This paper was coauthored by an international group of
researchers—Kaye Middleton Fillmore (U.S.), William C Kerr
(U.S.), Tim Stockwell (Canada), Tanya Chikritzhs
(Australia), Alan Bostrom (U.S.)—whose research challenged
an "established fact" accepted by most scientists and the
public at large. The "established fact" was that the use of
alcohol prevents the incidence of coronary heart disease. We
believe that citations of our paper result from our paper
re-opening the debate on this issue—and also because the
extent of alcohol’s cardioprotective effect is at the core
of debates around contemporary alcohol policy.
Does
it describe a new discovery, methodology, or synthesis of
knowledge?
We used meta-analysis to evaluate whether there was a
systematic misclassification error in 54 published studies
evaluating all-cause mortality and coronary heart disease
mortality. The great majority of these suggest that
abstainers were at higher risk for premature death, meaning,
in turn, that moderate drinkers were "protected" against
coronary heart disease. The errors we evaluated were whether
former drinkers and occasional drinkers were combined with
long-term abstainers.
The rationale was that these two groups contained a great
many people whose drinking had declined or terminated
because, with increasing age, they had become ill or frail
or were using medications. Our meta-analysis suggested that,
when studies were without the error evaluated, alcohol did
not "protect" against premature death for coronary heart
disease or death in general. As such, the paper attempts to
redefine appropriate methodology in alcohol epidemiology and
questions what had become a widely accepted synthesis of
existing knowledge.
Would
you summarize the significance of your paper in layman’s terms?
First and foremost, people don’t have to think they need
to drink alcohol to prevent premature death. There are other
alternatives to "thinning the blood" like an aspirin a day.
Second, the paper has economic implications. For example,
the alcohol industry has used the notion that drinking
alcohol imparts specific benefits in order to help sell its
product. In summary, though, our paper says that the science
behind alcohol’s purported health benefits is not reliable
and more sophisticated methods are required to establish to
what extent moderate drinking is good for heart health.
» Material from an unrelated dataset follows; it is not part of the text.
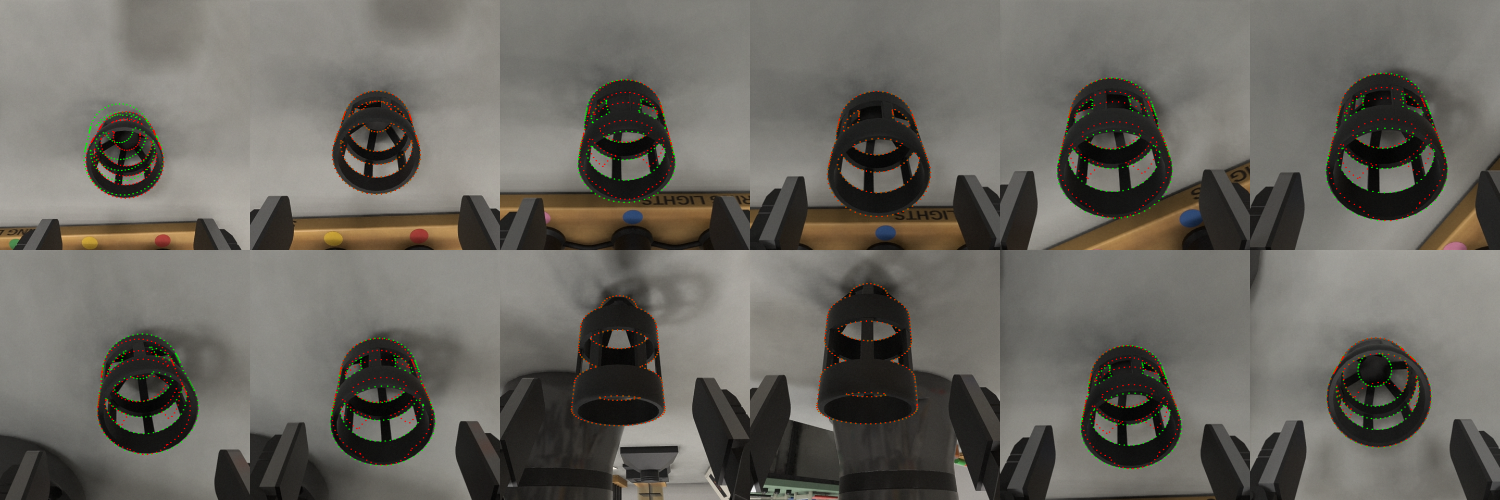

How did you become involved in this research, and were there
any problems along the way?
We became interested in the research because we had
performed other research (not in this area) that suggested
people’s drinking declined with increasing age and the onset
of ill health. We also had read a marvelous paper published
in Lancet on December 3rd, 1988 by A.
Gerald Shaper, Goya Wannamethee, and Mary Walker: "Alcohol
and mortality in British men: explaining the U-shaped
curve," suggesting this hypothesis.
We felt it had never been properly evaluated. We had
trouble finding funding for the project and publishing the
paper primarily because we were testing something that was
regarded as "established fact." Eventually, funding was
found from an Australian source, the Alcohol Education and
Rehabilitation Foundation, a charitable foundation
established by in the Commonwealth government in 2001.
Where do you see your research leading in the future?
We hope our research stimulates other researchers to more
carefully evaluate these kinds of errors in their studies
or, at the least, to be very sensitive to them. We also hope
to extend our research to other health effects associated
with alcohol consumption, including cancer, and a host of
other health conditions, which purportedly benefit from
moderate alcohol consumption (e.g., the prevention of
dementia and a cure for the common cold).
Are there any social or political implications for your
research?
As mentioned, there are personal and economic
implications. There are also political ones in that the
notion of alcohol being a health "benefit" has stood in the
way of social policies seeking to control the use of
alcohol, the latter to decrease its many harmful effects.
From a political point of view, governments obtain
substantial tax revenue from alcohol and, collectively, the
various manufacturing and retail arms of the alcohol
industry are potent forces. The extent to which alcohol is
good for our health and at what dose, is a fundamental
element to consider when societies decide how to regulate
the availability of this most popular of recreational drugs.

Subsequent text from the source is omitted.